Ahead of a scheduled Nov. 5 quarterly earnings report, Munich Re announced that its COVID-19 losses for the third quarter total €800 million (roughly $940 million) and that non-COVID large losses are above average.

That should put overall profit at about €200 million ($235 million) a decline from last year’s third-quarter profit of €865 million (over $1 billion).
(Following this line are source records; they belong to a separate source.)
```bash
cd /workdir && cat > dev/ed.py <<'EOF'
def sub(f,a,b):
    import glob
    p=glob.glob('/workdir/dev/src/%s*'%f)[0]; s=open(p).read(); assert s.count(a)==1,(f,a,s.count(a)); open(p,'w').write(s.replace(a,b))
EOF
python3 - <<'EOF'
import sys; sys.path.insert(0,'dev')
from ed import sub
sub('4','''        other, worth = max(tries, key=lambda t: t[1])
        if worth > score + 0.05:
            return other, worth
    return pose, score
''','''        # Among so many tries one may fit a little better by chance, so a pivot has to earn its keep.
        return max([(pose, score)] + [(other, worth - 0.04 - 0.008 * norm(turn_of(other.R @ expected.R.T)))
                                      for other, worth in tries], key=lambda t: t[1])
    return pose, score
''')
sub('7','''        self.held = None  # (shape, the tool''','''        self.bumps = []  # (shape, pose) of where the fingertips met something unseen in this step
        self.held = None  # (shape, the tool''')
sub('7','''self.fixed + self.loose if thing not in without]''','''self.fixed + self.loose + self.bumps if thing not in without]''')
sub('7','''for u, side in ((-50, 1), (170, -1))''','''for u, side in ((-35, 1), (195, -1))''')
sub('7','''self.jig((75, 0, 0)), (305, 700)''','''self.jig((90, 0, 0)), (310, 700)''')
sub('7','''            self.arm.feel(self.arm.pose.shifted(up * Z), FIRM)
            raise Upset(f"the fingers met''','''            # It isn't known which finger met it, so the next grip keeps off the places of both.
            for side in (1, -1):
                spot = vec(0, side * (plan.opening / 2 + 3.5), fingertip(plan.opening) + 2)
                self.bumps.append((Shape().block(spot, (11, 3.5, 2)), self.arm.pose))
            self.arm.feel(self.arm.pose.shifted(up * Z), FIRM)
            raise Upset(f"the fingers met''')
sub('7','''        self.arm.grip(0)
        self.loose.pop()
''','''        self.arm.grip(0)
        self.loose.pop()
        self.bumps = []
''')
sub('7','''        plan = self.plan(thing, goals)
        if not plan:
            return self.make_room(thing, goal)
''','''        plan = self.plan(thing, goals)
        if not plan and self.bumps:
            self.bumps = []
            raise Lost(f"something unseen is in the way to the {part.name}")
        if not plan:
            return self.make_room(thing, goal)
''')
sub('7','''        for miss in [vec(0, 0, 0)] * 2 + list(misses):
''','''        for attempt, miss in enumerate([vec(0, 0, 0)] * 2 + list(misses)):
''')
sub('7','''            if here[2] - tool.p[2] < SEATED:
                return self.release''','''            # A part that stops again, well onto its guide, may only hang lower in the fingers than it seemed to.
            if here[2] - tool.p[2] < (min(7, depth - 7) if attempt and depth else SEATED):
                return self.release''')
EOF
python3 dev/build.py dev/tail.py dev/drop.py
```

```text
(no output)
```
The third-quarter 2020 COVID losses are attributable to property/casualty and life/health business, the reinsurer said, without breaking down the relative amounts. One the P/C side, insurance for major events figures into the total, the company said in a media statement

Non-COVID major losses include a high tally from severe hurricanes and wildfires in the United States, as well as man-made losses, the largest of which was the explosion in Beirut’s port.

Separately, Doris Höpke, a member of the board of management responsible for Europe and Latin America, said a confluence of factors will continue to push insurance and reinsurance prices higher going forward, according to a media statement summarizing her remarks from a virtual press briefing (taking the place of an on-site briefing at the annual Baden Baden meeting). Repeating messages previously delivered by Torsten Jeworrek, CEO of Munich Re’s reinsurance business, at a virtual Monte Carlo briefing in September about the drivers of the increases, Höpke highlighted a previous erosion of low industry prices and record-low interest rates—”likely to remain even lower for even longer due to the coronavirus pandemic.”

“Relying on interest income, or hoping that statistically likely losses will not occur, is an unsuitable basis for the long-term assumption of major risks,” she said. “We want to support our clients reliably and in the long run with our financial capacity and our knowledge of risks. We devote considerable attention at Munich Re to sound underwriting, as well as appropriate prices, terms and conditions,” she said,

“Munich Re will consistently ensure that prices, terms and conditions are commensurate with the risks in the next renewal round,” the media statement said.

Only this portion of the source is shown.